Sunday, June 29, 2014

Living Esperanza


Living Esperanza
from Gaston Lacombe
At Argentina's Esperanza base, in Antarctica, men and women share their lives with awesome landscapes, challenging weather conditions, and hundreds of thousands of penguins.
Beyond Antarctica's wildlife and glaciers, "Living Esperanza" explores the human dimension of life on this forbidding continent, from the deep philosophical thoughts that come from isolation, to mundane considerations such as food and housing. 


From DailyMail by Mark Prigg

Thought everything was all white in Antarctica?
Photographer shows off stunning images of icy continent coloured by pink penguin poop and massive red and green blooms of algae

  • Pink colours from excrement of Adelie penguins, and caused by their diet of krill
  • Huge blooms of algae can change the colour of vast areas of ice within hours
It is traditionally seen as a vast, white expanse of nothingness.
However, a Washington photographer who spent two month living in a remote base in Antarctica has revealed that in fact, the area can be surprisingly colourful.
Gaston Lacombe captured these incredible images showing the bright pinks, greens and reds of the area - caused by everything from penguin poo to massive blooms of algae.

 Adelie penguins transiting to and from the sea shore colour the surface of the snow with whatever substance they drag with their feet.
The pink color is from penguin poo, since they eat mostly krill, a small type of shrimp.
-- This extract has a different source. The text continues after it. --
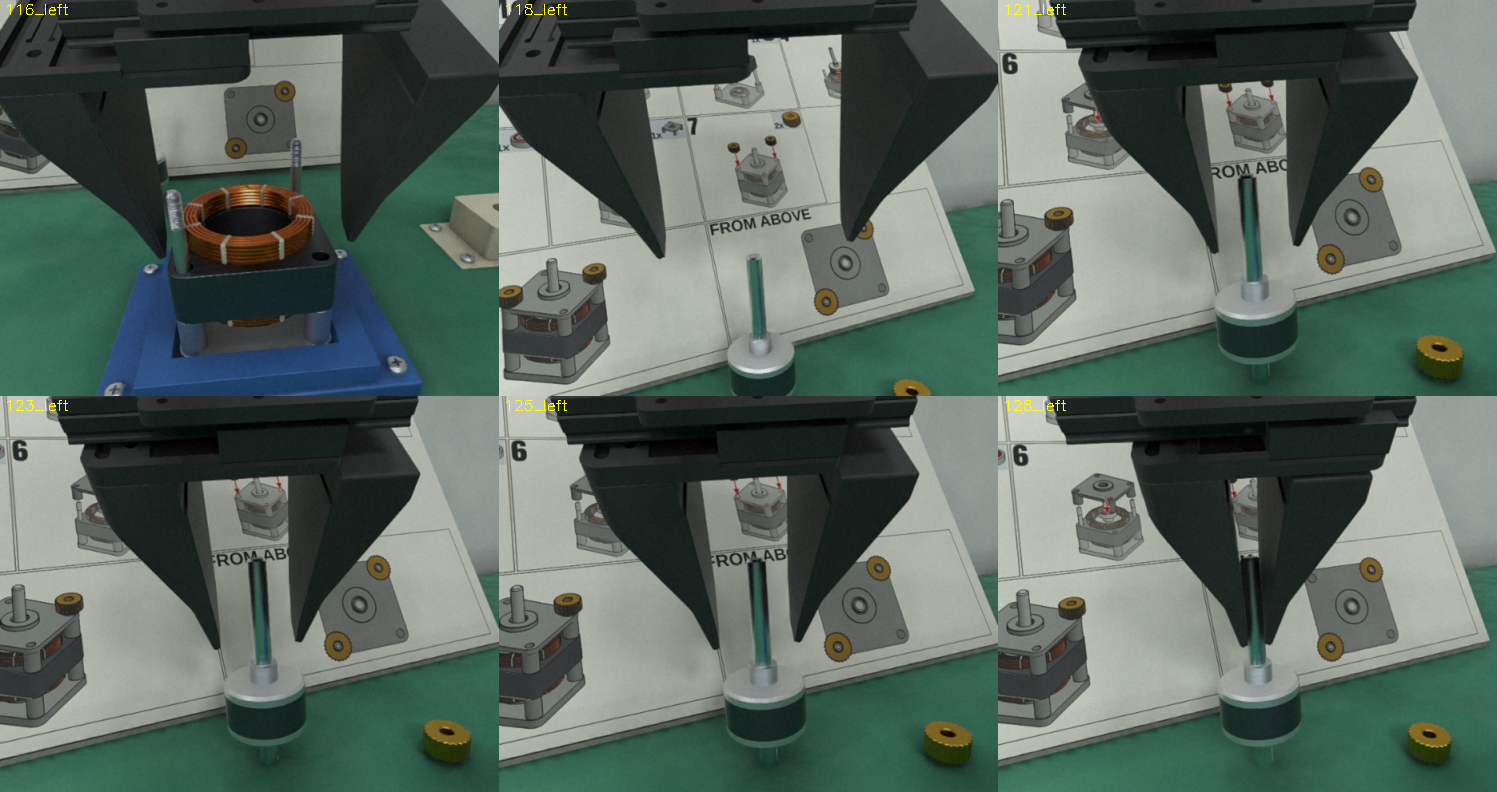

Gaston told MailOnline he was invited to the remote base by the Government of Argentina as its artist in residence.
A Canadian photographer now based in Washington, D.C., spent two months at Esperanza Base, a permanent research station on Antarctica’s Trinity Peninsula.


Esperanza Base with the Marine GeoGarage (SHN chart)

 Esperanza Base with the Marine GeoGarage (UKHO chart)

'I'd done a lot of preparation to deal with a lot of white, empty bleak expanses,' he said. And when he first arrived, he admits his views didn't change.
'When I got there, the colours were at first hard to see.
'It took a few weeks before I saw beyond the icebergs and the ocean and look for new ways to see the area.


Adelie penguins crossed a brightly colored patch of ice.
The color on the snow comes from dirt getting blown on (brown, black), from microscopic algae living in the snow (red, green), and from penguin poo (pink).

'These colours are very fleeting  - they can be there for just a few hours, conditions change very rapidly.
'It can be white in the morning, but algae blooms can makes the glacier red - or wind bring dirt onto the ice, making them brown and orange,' he explained.
The main colouring agents were soil and dirt.
'There were areas around the base that thawed, and the mud was taken onto the ice.'
Algae also caused major changes.
'Algae that lives inside the snow and ice blooms when the sun comes out,' he said.

The surface of the Buenos Aires Glacier, next to the Esperanza Base, turns red i stripes from the bloom of a microscopic algae (Chlamydomonas nivalis).

Algae bloom colors the surface of the ice around the Esperanza Base
When the microscopic algae Chlamydomonas nivalis is touched, its color amplifies as more of these minuscule organisms are compressed together.

'It's microscopic but there are so many green and red snow appears.'
The third colouring agent is the penguins.
'Most of it comes from their poo, they eat a lot of krill, so their poo is pink. That really surprised me,' he said.
'There were about 230,000 adelie penguins, they carry it on their feet - there are almost pink highways on the ice.
'I was very surprised when I started spotting these colours - a glacier near the base turned red in the space of an hour.
'The people here were military personnel, there to do a job - and they joked it was penguin poop, and I didn't believe them.

A wide view of the area behind the Esperanza base.
On this warmer day (upper 30s F), green algae was blooming on the surface on this ice patch, next to the pink of penguin poo also coloring the surface.
The sea was covered with blue ice blocks recently calved from the surrounding glaciers because of the summer heat.

The surface of the snow and ice now near the Esperanza base is colored by microscopic algae, dirt and the shuffling of penguins.

The edge of the Buenos Aired Glacier, near the Esperanza Base where photgrapher Gaston Lacombe lived. He said he first noticed the subtle colours of the area in this region.

Algae bloom colours the surface of the ice around the Esperanza Base.
Taken over a two-month visit to the continent, the white is painted by brushes of algae, penguin poo and krill.
He told us how this hue magic happens.
 
A detail of the edge of the Buenos Aires Glacier, near the Esperanza Base, colored with all kinds of subtle colors.

A stereotypical view of Antarctica as a white and barren landscape.